SSS Refract

This node basically does multiple scattering refractions. When in the Standard Arnold Material we do engage Scatter in the Transmission rollout we are doing instead single scattering. Multiple scattering is slower but more expressive. We can't really render a resin statuette like this one below with single scattering.

Let's see its main parameters and how it works.

We have two ways to scatter refraction rays.

The first one is based on internal multiple scattering and belongs entirely on the Absorption rollout.. meaning, refraction rays will first enter the surface volume and from there they will start getting absorbed and scattered. How much absorbed ? As much as our Radius and Scale params. What colors will be absorbed ? Those not being part of the absorbtion Color param.. ie. if you select a pure red then greens and blues are absorbed and won't showing up in the render.. effectively gving a red color to our models 🙂

Let's put in clear that if we need big scattering in the medium we better go for volumetric single scattering with the Standard Material because dealing with that here, - it is an order of magnitude slower. But. If our medium has some mild scattering properties then multiple scattering is more expressive. Just take really care that the Scattering param is very sensible and we should just input very low values to start seeing scattering from within the medium.

Let's see how we can easily setup our medium with absorption.

First we need to be sure that the Radius and Scale are such that the rays will have a chance to get to the other side of the model at least for what regards its thin parts. Without passing through the object we won't get any refraction effect and then it's better to use plain subsurface scattering.

Below we use respectively a scale of 2.0 and 5.0 with a Scattering of 0.01.

Here we're keeping the same scale of 5.0 while increasing the scattering value to 0.05. We see we're getting to a point of scattering density which is better approached with volumetric single scattering. 

Here we are still keeping the scale to 5.0 while we lowered down the scattering to 0.005.

It easy to see that we use the medium absorption scattering to model things like turbid water or diluted juices where the characterization of their appearances stays more on the volume than on the surface. Below some other examples on how the medium changes while increasing the scattering param.  

The second way to have scattering is by altering the refraction rays at the surface boundary, ie. not while in the medium but while hitting the surface.

To do this we'll deal with the parameters that belong to the Transmission rollout. Let's first set the absorption scattering param back to 0.0. Then the IOR param controls how much the rays will bend once entering the surface volume. If we keep both absorption scattering and transmission roughness to 0 we'll have a pure refraction shader.

Once we're happy with our IOR param we can start using the Roughness parameter. This param will make our surface looking more vitreous. Here the roughness param is not sensible as the absorption scattering param as it behaves almost like a transmission roughness and it's also way faster.

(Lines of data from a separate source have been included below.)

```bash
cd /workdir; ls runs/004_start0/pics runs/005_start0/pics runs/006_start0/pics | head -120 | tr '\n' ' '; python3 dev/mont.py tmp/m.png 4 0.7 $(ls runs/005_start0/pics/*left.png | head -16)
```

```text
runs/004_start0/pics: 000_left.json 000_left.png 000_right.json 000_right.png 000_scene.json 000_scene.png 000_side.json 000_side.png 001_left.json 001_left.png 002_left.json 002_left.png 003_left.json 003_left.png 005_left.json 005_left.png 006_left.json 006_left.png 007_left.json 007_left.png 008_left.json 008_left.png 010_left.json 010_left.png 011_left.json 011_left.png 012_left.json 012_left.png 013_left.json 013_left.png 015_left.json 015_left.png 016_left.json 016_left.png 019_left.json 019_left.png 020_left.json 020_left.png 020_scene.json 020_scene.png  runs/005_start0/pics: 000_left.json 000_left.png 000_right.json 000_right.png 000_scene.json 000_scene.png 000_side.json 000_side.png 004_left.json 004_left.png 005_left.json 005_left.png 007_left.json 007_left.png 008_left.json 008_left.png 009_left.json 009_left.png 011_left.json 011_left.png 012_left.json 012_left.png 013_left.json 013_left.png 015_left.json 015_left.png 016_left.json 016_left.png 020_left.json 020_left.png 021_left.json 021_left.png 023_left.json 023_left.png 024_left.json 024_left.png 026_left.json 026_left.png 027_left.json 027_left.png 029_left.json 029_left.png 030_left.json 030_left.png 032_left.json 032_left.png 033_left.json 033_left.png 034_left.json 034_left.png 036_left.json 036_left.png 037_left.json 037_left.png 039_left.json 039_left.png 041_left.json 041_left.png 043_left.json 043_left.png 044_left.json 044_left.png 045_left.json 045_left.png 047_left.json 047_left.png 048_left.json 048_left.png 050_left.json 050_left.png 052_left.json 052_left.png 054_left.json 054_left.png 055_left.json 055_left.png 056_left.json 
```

Below we're using respectively a roughness value of 0.1, 0.3, 0.7.

This starts looking like glass instead of turbid water or diluted juice which in turn means that by altering the surface scattering properties (as opposed to the medium scattering properties) we better approach pure dieletric materials. The nice thing is that we can use both absorption scattering and transmission roughness (as we do in the Standard Arnold Material with single scattering and transmission). So we can approach a big range of materials with these simple parameters.

There's one left param that we called I'm Super Rough. Here we're using a trick that in short is to kinda invert the IOR once random walked back to the surface.. pretending there's been a boundary between the isotropic opaque core and the transparent anisotropic stuff.. this put both scattering stuff we saw till now to use.. practically is like our models are full of something turbid and vitreous while they are coated with resin or syntetic materials like rough plastic or natural materials. We can model resin dudes like the entry model or highly vitreous stuff like rough glass or even opaline.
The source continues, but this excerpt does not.